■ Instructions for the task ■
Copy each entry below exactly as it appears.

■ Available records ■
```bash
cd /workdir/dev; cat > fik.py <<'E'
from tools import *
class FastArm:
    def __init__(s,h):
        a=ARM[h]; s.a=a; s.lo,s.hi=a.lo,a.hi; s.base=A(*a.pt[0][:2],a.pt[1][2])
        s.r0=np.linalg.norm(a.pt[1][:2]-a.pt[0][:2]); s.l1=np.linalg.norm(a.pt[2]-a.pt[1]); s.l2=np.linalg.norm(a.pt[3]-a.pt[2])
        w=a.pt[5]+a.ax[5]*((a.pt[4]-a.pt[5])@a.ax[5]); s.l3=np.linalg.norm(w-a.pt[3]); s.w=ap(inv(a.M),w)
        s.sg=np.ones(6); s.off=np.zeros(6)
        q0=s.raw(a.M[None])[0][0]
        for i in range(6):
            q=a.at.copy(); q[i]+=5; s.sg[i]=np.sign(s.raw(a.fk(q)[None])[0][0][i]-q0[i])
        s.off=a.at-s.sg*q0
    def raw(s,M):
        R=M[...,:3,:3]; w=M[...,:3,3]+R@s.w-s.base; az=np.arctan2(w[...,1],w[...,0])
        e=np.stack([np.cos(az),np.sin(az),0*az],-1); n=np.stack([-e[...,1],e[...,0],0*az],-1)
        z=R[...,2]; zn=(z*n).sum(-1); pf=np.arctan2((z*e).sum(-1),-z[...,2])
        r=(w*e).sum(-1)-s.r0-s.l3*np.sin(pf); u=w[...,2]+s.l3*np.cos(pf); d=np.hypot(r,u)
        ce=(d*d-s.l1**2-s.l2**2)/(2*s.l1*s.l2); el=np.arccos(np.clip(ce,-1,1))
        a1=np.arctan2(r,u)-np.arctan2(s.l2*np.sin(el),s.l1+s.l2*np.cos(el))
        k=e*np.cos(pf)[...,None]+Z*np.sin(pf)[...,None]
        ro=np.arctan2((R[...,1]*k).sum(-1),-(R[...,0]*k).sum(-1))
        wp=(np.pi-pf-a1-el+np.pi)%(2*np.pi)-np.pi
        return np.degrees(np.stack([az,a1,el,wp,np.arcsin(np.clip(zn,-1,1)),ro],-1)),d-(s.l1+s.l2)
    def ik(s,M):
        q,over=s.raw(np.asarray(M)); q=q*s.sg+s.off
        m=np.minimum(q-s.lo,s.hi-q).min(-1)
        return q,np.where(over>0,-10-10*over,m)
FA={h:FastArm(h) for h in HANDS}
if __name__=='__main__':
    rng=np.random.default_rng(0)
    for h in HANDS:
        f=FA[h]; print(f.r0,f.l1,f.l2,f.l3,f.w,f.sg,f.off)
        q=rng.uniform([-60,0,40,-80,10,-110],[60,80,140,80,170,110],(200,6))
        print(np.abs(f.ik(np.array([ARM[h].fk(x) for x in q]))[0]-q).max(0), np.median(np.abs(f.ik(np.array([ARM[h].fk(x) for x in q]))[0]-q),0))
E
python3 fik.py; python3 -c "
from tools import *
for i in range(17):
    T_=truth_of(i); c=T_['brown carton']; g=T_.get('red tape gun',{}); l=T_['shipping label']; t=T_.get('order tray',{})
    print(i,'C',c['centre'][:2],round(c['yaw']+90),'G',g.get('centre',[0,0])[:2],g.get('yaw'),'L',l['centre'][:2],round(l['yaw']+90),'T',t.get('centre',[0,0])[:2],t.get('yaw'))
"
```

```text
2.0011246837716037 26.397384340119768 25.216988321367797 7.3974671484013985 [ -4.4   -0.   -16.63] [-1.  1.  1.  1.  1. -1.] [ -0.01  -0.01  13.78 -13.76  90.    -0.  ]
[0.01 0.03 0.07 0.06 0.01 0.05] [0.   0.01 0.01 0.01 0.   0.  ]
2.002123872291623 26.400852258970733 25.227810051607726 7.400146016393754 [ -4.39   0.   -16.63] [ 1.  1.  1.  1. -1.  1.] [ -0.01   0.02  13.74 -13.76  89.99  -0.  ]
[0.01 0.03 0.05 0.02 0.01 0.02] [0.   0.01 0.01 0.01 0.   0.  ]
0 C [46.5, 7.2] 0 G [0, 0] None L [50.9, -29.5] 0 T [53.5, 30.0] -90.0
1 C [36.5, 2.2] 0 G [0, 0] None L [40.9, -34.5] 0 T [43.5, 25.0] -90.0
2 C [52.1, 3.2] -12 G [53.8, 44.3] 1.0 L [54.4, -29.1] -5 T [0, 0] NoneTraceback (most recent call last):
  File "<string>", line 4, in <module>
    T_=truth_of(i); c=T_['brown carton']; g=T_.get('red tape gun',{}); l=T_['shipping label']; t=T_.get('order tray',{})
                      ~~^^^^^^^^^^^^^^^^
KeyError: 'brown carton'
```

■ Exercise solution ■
```bash
cd /workdir/dev; cat > fik.py <<'E'
from tools import *
class FastArm:
    def __init__(s,h):
        a=ARM[h]; s.a=a; s.lo,s.hi=a.lo,a.hi; s.base=A(*a.pt[0][:2],a.pt[1][2])
        s.r0=np.linalg.norm(a.pt[1][:2]-a.pt[0][:2]); s.l1=np.linalg.norm(a.pt[2]-a.pt[1]); s.l2=np.linalg.norm(a.pt[3]-a.pt[2])
        w=a.pt[5]+a.ax[5]*((a.pt[4]-a.pt[5])@a.ax[5]); s.l3=np.linalg.norm(w-a.pt[3]); s.w=ap(inv(a.M),w)
        s.sg=np.ones(6); s.off=np.zeros(6)
        q0=s.raw(a.M[None])[0][0]
        for i in range(6):
            q=a.at.copy(); q[i]+=5; s.sg[i]=np.sign(s.raw(a.fk(q)[None])[0][0][i]-q0[i])
        s.off=a.at-s.sg*q0
    def raw(s,M):
        R=M[...,:3,:3]; w=M[...,:3,3]+R@s.w-s.base; az=np.arctan2(w[...,1],w[...,0])
        e=np.stack([np.cos(az),np.sin(az),0*az],-1); n=np.stack([-e[...,1],e[...,0],0*az],-1)
        z=R[...,2]; zn=(z*n).sum(-1); pf=np.arctan2((z*e).sum(-1),-z[...,2])
        r=(w*e).sum(-1)-s.r0-s.l3*np.sin(pf); u=w[...,2]+s.l3*np.cos(pf); d=np.hypot(r,u)
        ce=(d*d-s.l1**2-s.l2**2)/(2*s.l1*s.l2); el=np.arccos(np.clip(ce,-1,1))
        a1=np.arctan2(r,u)-np.arctan2(s.l2*np.sin(el),s.l1+s.l2*np.cos(el))
        k=e*np.cos(pf)[...,None]+Z*np.sin(pf)[...,None]
        ro=np.arctan2((R[...,1]*k).sum(-1),-(R[...,0]*k).sum(-1))
        wp=(np.pi-pf-a1-el+np.pi)%(2*np.pi)-np.pi
        return np.degrees(np.stack([az,a1,el,wp,np.arcsin(np.clip(zn,-1,1)),ro],-1)),d-(s.l1+s.l2)
    def ik(s,M):
        q,over=s.raw(np.asarray(M)); q=q*s.sg+s.off
        m=np.minimum(q-s.lo,s.hi-q).min(-1)
        return q,np.where(over>0,-10-10*over,m)
FA={h:FastArm(h) for h in HANDS}
if __name__=='__main__':
    rng=np.random.default_rng(0)
    for h in HANDS:
        f=FA[h]; print(f.r0,f.l1,f.l2,f.l3,f.w,f.sg,f.off)
        q=rng.uniform([-60,0,40,-80,10,-110],[60,80,140,80,170,110],(200,6))
        print(np.abs(f.ik(np.array([ARM[h].fk(x) for x in q]))[0]-q).max(0), np.median(np.abs(f.ik(np.array([ARM[h].fk(x) for x in q]))[0]-q),0))
E
python3 fik.py; python3 -c "
from tools import *
for i in range(17):
    T_=truth_of(i); c=T_['brown carton']; g=T_.get('red tape gun',{}); l=T_['shipping label']; t=T_.get('order tray',{})
    print(i,'C',c['centre'][:2],round(c['yaw']+90),'G',g.get('centre',[0,0])[:2],g.get('yaw'),'L',l['centre'][:2],round(l['yaw']+90),'T',t.get('centre',[0,0])[:2],t.get('yaw'))
"
```

```text
2.0011246837716037 26.397384340119768 25.216988321367797 7.3974671484013985 [ -4.4   -0.   -16.63] [-1.  1.  1.  1.  1. -1.] [ -0.01  -0.01  13.78 -13.76  90.    -0.  ]
[0.01 0.03 0.07 0.06 0.01 0.05] [0.   0.01 0.01 0.01 0.   0.  ]
2.002123872291623 26.400852258970733 25.227810051607726 7.400146016393754 [ -4.39   0.   -16.63] [ 1.  1.  1.  1. -1.  1.] [ -0.01   0.02  13.74 -13.76  89.99  -0.  ]
[0.01 0.03 0.05 0.02 0.01 0.02] [0.   0.01 0.01 0.01 0.   0.  ]
0 C [46.5, 7.2] 0 G [0, 0] None L [50.9, -29.5] 0 T [53.5, 30.0] -90.0
1 C [36.5, 2.2] 0 G [0, 0] None L [40.9, -34.5] 0 T [43.5, 25.0] -90.0
2 C [52.1, 3.2] -12 G [53.8, 44.3] 1.0 L [54.4, -29.1] -5 T [0, 0] NoneTraceback (most recent call last):
  File "<string>", line 4, in <module>
    T_=truth_of(i); c=T_['brown carton']; g=T_.get('red tape gun',{}); l=T_['shipping label']; t=T_.get('order tray',{})
                      ~~^^^^^^^^^^^^^^^^
KeyError: 'brown carton'
```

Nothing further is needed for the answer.